The Court of Appeal hands down Judgment in Self v Santander Cards UK Ltd

Article by Katie Wilkinson

Acceptance of ‘PPI Complaint Redress’ can give rise to a valid compromise

Consumer practitioners will be familiar with the mass litigation that has ensued in recent years regarding claims of ‘Unfair Relationship’ following the Supreme Court Judgment in Plevin v Paragon Personal Finance Limited [2014] UKSC 61.

The basic crux of the claims centred on undisclosed commissions that were being retained by Banks from premiums being paid pursuant to the sale of Payment Protect Insurance (‘PPI’).  A declaration of unfairness together with a claim for compensation pursuant to s.140A/B Consumer Credit Act 1974 was routinely sought.

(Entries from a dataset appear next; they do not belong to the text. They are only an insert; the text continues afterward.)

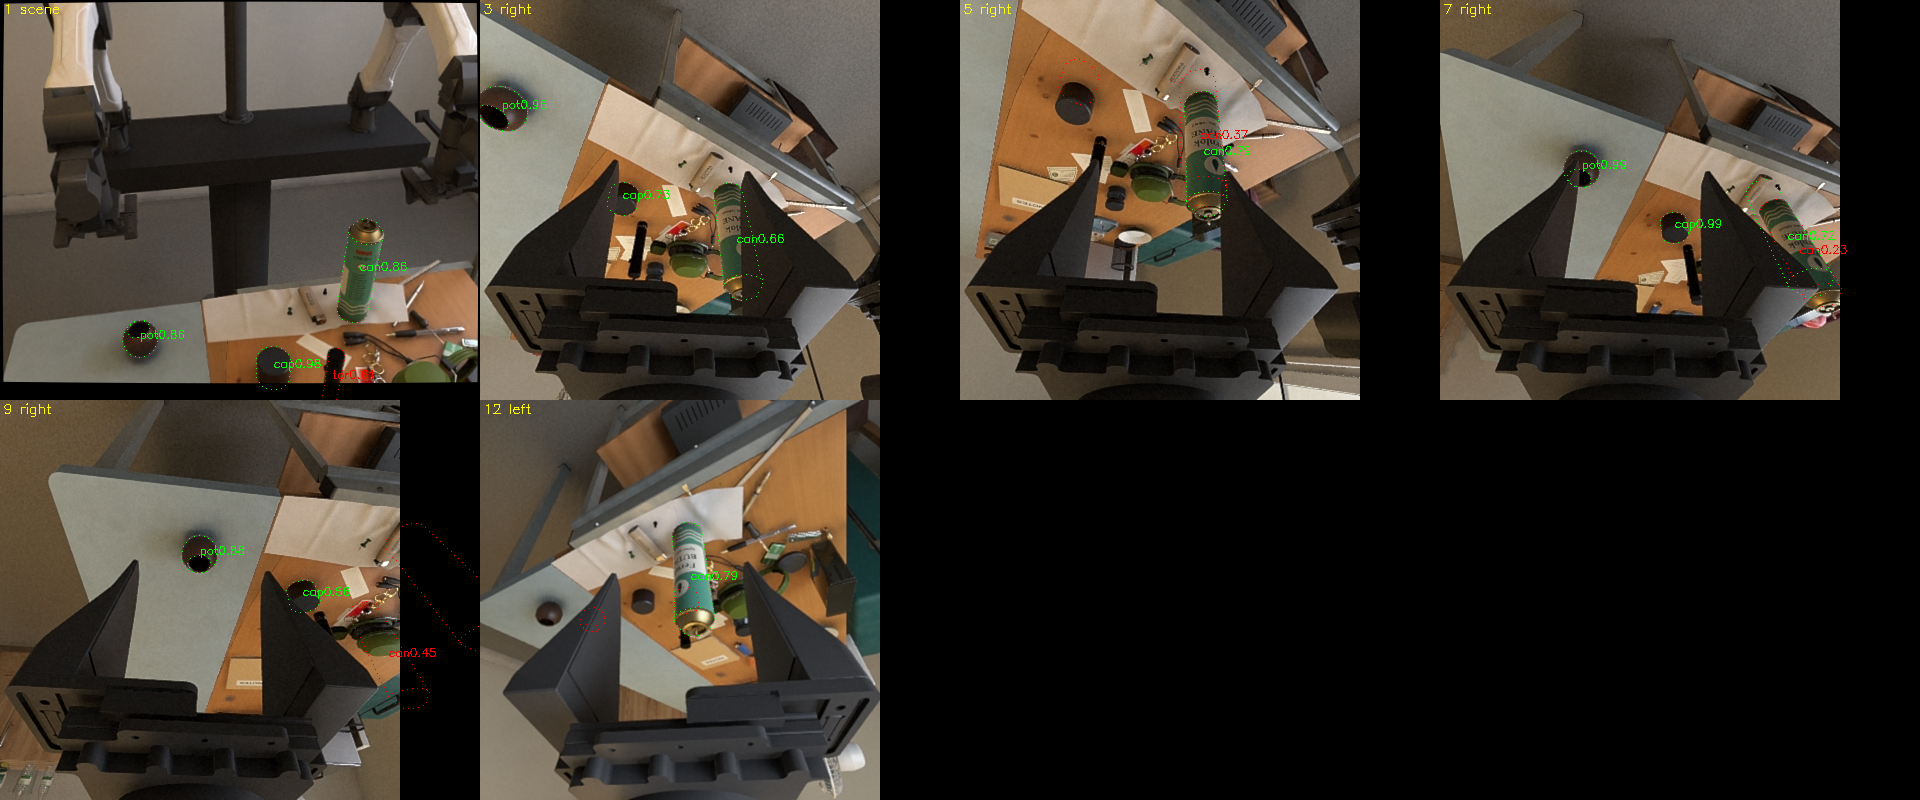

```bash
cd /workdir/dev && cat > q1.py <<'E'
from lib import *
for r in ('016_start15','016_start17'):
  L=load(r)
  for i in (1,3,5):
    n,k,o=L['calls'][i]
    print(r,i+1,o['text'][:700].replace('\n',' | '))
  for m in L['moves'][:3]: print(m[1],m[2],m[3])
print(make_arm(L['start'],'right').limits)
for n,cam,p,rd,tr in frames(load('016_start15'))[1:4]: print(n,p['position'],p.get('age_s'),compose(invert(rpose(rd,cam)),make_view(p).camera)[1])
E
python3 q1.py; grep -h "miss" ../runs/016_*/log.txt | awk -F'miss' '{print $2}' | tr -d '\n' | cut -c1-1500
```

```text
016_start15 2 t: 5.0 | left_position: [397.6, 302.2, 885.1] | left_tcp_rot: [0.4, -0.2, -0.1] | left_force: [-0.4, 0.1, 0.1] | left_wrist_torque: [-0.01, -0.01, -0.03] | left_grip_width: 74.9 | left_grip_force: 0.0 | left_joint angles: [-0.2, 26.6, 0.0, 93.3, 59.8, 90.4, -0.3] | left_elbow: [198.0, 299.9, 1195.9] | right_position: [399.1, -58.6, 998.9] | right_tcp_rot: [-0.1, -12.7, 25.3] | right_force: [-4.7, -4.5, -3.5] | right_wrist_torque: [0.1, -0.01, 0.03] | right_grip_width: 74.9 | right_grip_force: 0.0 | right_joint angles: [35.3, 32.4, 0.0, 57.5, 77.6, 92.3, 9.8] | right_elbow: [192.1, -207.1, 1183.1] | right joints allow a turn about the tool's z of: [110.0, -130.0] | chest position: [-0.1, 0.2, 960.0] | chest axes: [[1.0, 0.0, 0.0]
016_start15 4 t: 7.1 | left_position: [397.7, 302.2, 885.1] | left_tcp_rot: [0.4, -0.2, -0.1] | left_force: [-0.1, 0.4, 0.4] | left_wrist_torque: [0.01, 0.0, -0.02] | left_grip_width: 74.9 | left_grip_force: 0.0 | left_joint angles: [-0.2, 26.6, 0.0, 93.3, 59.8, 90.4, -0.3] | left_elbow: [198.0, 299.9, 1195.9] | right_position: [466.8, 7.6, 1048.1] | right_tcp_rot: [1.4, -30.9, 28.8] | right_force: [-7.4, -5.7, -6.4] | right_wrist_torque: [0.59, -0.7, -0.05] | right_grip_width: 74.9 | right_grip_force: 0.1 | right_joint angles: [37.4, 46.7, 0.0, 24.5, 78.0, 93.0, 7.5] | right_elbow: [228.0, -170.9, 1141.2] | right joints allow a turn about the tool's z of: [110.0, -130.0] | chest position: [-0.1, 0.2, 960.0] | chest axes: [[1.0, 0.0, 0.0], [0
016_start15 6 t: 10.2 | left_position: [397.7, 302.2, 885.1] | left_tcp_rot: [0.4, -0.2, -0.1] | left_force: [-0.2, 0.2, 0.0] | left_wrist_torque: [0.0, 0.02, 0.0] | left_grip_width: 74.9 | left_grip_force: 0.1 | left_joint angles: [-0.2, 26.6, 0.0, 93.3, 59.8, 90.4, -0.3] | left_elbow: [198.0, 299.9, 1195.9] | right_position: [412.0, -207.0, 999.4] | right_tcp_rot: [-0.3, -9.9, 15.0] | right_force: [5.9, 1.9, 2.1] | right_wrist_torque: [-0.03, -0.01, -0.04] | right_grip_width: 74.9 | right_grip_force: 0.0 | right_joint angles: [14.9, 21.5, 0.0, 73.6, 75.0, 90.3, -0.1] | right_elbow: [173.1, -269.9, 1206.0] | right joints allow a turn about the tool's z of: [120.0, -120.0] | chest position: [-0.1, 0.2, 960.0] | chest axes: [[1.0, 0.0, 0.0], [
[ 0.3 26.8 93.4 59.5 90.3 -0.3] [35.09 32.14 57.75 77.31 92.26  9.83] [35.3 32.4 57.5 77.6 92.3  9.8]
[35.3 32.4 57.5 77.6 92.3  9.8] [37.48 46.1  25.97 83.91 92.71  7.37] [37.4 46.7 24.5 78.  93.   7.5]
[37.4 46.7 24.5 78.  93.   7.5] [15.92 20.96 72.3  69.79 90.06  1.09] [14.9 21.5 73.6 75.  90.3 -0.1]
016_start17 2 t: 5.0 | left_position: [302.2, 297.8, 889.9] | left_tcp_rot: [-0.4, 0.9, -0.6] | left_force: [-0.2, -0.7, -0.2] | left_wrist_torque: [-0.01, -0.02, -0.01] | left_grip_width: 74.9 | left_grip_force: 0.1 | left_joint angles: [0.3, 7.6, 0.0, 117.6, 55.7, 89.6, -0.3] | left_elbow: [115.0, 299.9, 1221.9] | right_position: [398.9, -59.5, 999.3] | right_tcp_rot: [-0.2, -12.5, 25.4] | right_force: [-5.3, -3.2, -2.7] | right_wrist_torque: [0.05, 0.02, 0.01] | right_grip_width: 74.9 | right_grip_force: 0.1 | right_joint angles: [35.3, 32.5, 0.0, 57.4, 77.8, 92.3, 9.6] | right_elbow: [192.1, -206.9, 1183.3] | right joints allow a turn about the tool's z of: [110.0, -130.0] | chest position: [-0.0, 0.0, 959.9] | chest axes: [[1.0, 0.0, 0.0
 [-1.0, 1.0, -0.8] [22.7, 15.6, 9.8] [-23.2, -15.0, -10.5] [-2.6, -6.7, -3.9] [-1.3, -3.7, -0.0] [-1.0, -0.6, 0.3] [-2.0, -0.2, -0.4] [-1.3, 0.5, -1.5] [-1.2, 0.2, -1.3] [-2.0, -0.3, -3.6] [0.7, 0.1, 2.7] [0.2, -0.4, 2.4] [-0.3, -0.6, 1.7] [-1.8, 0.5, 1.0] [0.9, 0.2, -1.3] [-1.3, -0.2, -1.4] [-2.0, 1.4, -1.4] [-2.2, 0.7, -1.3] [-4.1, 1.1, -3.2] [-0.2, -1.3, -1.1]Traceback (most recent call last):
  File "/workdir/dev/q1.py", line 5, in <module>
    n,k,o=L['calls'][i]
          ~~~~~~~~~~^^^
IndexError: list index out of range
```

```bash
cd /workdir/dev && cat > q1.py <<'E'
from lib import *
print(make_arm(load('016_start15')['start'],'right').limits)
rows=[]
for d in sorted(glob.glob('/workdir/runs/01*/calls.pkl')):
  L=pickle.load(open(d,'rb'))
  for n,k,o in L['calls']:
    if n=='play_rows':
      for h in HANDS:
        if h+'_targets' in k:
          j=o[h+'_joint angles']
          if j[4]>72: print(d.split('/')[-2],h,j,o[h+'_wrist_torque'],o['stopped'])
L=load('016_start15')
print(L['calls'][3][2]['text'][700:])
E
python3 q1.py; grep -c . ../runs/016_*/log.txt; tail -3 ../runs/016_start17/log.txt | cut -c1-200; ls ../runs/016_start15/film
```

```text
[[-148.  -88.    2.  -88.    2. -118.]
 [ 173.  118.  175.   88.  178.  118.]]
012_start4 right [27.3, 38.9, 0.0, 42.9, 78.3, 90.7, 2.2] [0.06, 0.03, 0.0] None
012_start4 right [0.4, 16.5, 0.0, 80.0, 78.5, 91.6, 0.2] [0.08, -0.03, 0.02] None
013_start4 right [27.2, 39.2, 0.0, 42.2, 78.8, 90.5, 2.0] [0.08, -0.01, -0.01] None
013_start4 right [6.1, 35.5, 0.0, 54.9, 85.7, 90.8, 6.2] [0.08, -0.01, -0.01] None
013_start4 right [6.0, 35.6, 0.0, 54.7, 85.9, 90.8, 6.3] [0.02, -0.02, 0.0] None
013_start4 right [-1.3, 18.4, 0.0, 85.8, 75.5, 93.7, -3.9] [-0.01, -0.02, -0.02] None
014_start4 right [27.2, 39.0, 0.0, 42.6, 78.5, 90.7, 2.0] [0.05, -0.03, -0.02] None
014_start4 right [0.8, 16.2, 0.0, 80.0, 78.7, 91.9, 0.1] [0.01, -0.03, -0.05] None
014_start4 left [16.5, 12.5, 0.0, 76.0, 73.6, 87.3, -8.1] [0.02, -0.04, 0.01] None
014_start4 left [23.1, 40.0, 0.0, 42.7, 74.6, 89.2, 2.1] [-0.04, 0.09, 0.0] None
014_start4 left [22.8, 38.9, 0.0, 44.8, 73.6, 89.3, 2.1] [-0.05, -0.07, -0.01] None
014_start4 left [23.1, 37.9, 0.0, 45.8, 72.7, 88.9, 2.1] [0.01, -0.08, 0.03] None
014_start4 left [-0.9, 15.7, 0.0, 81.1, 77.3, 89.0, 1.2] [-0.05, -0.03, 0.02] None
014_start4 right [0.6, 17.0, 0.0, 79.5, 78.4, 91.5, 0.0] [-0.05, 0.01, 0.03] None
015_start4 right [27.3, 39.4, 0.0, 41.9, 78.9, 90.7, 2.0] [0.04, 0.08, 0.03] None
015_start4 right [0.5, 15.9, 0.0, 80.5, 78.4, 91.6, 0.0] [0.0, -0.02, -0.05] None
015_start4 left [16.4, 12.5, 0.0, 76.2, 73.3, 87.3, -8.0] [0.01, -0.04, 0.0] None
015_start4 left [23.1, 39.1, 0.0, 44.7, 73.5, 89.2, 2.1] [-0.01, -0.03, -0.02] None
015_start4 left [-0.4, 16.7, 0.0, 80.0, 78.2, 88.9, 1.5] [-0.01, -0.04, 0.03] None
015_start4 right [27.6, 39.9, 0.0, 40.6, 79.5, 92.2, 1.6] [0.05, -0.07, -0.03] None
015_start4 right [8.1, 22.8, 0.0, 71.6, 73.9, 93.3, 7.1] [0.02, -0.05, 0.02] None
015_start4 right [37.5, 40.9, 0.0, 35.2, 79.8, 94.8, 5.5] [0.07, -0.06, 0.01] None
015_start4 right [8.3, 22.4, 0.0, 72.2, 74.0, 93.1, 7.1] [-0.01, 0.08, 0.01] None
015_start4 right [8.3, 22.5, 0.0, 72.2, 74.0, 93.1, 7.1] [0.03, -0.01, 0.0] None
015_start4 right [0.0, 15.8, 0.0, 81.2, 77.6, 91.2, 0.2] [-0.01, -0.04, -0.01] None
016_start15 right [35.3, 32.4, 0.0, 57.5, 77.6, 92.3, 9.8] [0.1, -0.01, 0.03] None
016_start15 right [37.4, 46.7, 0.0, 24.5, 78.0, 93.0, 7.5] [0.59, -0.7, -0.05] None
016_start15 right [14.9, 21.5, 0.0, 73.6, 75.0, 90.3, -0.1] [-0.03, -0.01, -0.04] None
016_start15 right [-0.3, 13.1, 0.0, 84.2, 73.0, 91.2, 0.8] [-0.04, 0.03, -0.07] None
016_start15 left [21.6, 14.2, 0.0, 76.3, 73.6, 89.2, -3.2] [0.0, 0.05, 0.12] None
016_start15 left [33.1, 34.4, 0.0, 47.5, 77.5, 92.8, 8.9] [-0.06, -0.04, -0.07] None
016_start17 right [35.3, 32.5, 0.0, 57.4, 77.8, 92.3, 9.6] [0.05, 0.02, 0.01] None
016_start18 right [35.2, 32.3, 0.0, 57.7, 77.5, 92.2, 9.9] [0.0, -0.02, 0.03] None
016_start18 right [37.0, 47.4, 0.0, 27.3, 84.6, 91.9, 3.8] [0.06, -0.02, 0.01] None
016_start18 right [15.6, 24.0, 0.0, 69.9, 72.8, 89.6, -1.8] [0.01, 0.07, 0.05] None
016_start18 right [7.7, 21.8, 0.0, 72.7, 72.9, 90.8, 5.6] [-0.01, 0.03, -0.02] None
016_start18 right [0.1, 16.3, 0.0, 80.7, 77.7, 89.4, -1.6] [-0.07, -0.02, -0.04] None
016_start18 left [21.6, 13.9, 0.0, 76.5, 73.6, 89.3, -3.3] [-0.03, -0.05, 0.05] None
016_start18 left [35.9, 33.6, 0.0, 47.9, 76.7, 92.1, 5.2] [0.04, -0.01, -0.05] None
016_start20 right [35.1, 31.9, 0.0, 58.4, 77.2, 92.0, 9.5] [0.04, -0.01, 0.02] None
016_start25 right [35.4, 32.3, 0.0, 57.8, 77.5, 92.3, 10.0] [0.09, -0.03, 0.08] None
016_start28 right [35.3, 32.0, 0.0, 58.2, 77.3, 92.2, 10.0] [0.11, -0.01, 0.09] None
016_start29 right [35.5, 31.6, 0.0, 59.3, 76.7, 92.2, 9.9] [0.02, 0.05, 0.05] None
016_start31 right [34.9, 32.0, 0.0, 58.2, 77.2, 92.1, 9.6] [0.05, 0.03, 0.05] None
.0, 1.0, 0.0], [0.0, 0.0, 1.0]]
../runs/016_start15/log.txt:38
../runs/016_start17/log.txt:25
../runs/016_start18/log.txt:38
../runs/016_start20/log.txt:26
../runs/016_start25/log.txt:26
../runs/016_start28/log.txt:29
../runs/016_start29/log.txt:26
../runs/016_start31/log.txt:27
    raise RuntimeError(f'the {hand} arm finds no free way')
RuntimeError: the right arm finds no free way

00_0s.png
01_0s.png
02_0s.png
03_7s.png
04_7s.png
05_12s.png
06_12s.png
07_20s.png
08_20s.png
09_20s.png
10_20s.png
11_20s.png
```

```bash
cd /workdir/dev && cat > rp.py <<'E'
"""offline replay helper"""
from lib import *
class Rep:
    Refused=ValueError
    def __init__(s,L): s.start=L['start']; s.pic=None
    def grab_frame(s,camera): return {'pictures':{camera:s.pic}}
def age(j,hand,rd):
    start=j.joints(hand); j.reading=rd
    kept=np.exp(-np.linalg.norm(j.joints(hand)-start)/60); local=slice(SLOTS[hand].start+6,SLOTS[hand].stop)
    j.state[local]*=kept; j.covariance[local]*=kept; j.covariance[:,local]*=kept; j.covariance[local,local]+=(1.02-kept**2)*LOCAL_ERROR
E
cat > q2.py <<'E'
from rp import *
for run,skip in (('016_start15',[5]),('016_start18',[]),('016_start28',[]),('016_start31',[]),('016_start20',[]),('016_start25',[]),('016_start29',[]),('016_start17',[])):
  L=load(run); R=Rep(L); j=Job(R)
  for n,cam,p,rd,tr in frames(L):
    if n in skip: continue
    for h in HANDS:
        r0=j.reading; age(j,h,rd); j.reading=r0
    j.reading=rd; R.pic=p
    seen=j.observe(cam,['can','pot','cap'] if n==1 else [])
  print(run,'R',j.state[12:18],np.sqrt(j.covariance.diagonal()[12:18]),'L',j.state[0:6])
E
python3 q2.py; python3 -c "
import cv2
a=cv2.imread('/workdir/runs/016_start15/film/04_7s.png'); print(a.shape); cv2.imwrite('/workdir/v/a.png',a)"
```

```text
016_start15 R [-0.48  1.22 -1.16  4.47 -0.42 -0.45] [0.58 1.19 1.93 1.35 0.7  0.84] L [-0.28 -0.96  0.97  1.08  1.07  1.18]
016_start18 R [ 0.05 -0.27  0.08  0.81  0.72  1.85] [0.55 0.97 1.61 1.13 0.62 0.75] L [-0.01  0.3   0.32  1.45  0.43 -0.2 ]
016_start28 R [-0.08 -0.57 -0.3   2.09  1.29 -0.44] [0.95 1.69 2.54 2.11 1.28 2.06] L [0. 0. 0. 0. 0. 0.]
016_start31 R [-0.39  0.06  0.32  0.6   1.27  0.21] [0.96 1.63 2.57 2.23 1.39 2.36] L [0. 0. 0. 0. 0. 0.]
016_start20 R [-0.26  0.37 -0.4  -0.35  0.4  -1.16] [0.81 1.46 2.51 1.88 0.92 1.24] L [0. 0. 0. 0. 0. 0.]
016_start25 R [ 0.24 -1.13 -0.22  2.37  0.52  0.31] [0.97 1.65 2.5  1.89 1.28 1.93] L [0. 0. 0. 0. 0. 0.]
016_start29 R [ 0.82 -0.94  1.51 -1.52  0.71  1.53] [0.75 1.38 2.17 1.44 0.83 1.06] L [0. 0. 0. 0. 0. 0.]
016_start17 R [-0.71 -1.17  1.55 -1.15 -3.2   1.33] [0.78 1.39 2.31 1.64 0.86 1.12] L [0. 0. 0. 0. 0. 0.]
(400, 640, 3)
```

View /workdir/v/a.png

One of the common points of Defence taken by the Banks was that the Claimant had accepted a compromise of their claim following a pre-action complaint having been made, and a payment of money accepted under the Financial Conduct Authority redress scheme.

Following a hearing held between 15 – 17 May 2024 Judgment was handed down by the Court of Appeal on 26 September 2024 in the matter of Self v Santander Cards UK Limited and Harrop v Skipton Building Society [2024] EWCA Civ 1106.

In the case of both Mrs Self and Mr Harrop (the ‘Claimants’) unfair relationship claims were brought, and the claims were defended by Skipton and Santander on the basis that the claims had already been compromised.

As is common in PPI cases that reach the Courts, the Claimants had accepted pre-litigation redress payments made in full and final settlement following complaints having been made.  Skipton and Santander both successfully defended the claims at first instance, and also on appeal.

The Court of Appeal granted permission to appeal to the Claimants and both appeals were heard together.

As has been the case in hundreds of claims at first instance, the Claimants disputed that there could have been a valid compromise on the basis that:

  1. There was a lack of consideration to form a valid compromise given that offers of redress were in line with the FCA complaint process which obligated finance companies to make such offers
  2. The ‘settlement’ was in relation to the pre-litigation complaint and did not preclude a claim being issued under the unfair relationship provisions
  3. The ‘settlements’ were itself open to be considered under the unfair relationship provisions, and they were unfair to the Appellants

Those 3 issues were under appeal, and the Court of Appeal dismissed both appeals on a unanimous basis.

Giving the lead Judgment, Lord Justice Stuart-Smith recognised that the effect of the FCA’s Dispute Resolution Complaints sourcebook (“DISP”) App 3 imposed a mandatory obligation to ‘investigate and assess the complaint and offer redress or remedial action if and when it decides that is appropriate (paragraph 71).   It was rejected by the Court of Appeal that the Respondents were obligated to make an offer of redress to complainants.

At paragraph 75, it was said ‘it is obvious that, on the respondent making an offer of redress, the complainant and respondent will be in the territory of (negotiated) consensual settlements’.

Unsurprisingly, the Court of Appeal held that whether the offer of redress and its acceptance gives rise to a legally binding agreement depends on the terms used by the parties, whether they intend to create legal relations and whether the offeror gives good consideration for the agreement (paragraph 81).  In the cases of Santander and Skipton, given that they were not obliged to make offers of redress to Mr Harrop and Mrs Self, there was valid consideration in doing so.  The Appellants’ reliance on Arrale v Costain Civil Engineering Ltd I[1976] 1 Lloyd’s LR 98, a case frequently relied upon by Claimants appearing in the County Court, was firmly rejected.

In respect of the argument that the settlement only compromised the complaint rather than any right to pursue a civil claim, Stuart-Smith LJ considered the position to be both unarguable and misconceived.  It was held that both the redress letter and customer acceptance form which was signed by Mrs Self clearly set out that a claim for undisclosed commission was being settled.  The claim that was brought before the Court mirrored the complaint that was made pre-litigation.

Whilst properly acknowledging that the Court retains jurisdiction to consider unfairness arising from a compromise of a CCA 1974 claim, the Court of Appeal adopted and endorsed what was said by Nugee J in Holyoake v Candy [2017] EWCA Civ 92, that the fact that a compromise had been reached was ‘highly relevant’ when considering what order, if any to make under s.140B.  In line with Holyoake, it was held that a Court should be very slow to go behind a compromise reached in such circumstances where the terms of the offer were clear and unambiguous, with the offeree retaining the right to either accept or reject it.  Skipton and Santander were held to have discharged the burden of showing the relationship was fair.

Whilst the number of cases involving PPI complaints has significantly decreased, the decision of the Court of Appeal has helpfully clarified the availability of ‘compromise’ defences to Finance Companies who may still be dealing with both ongoing and new claims.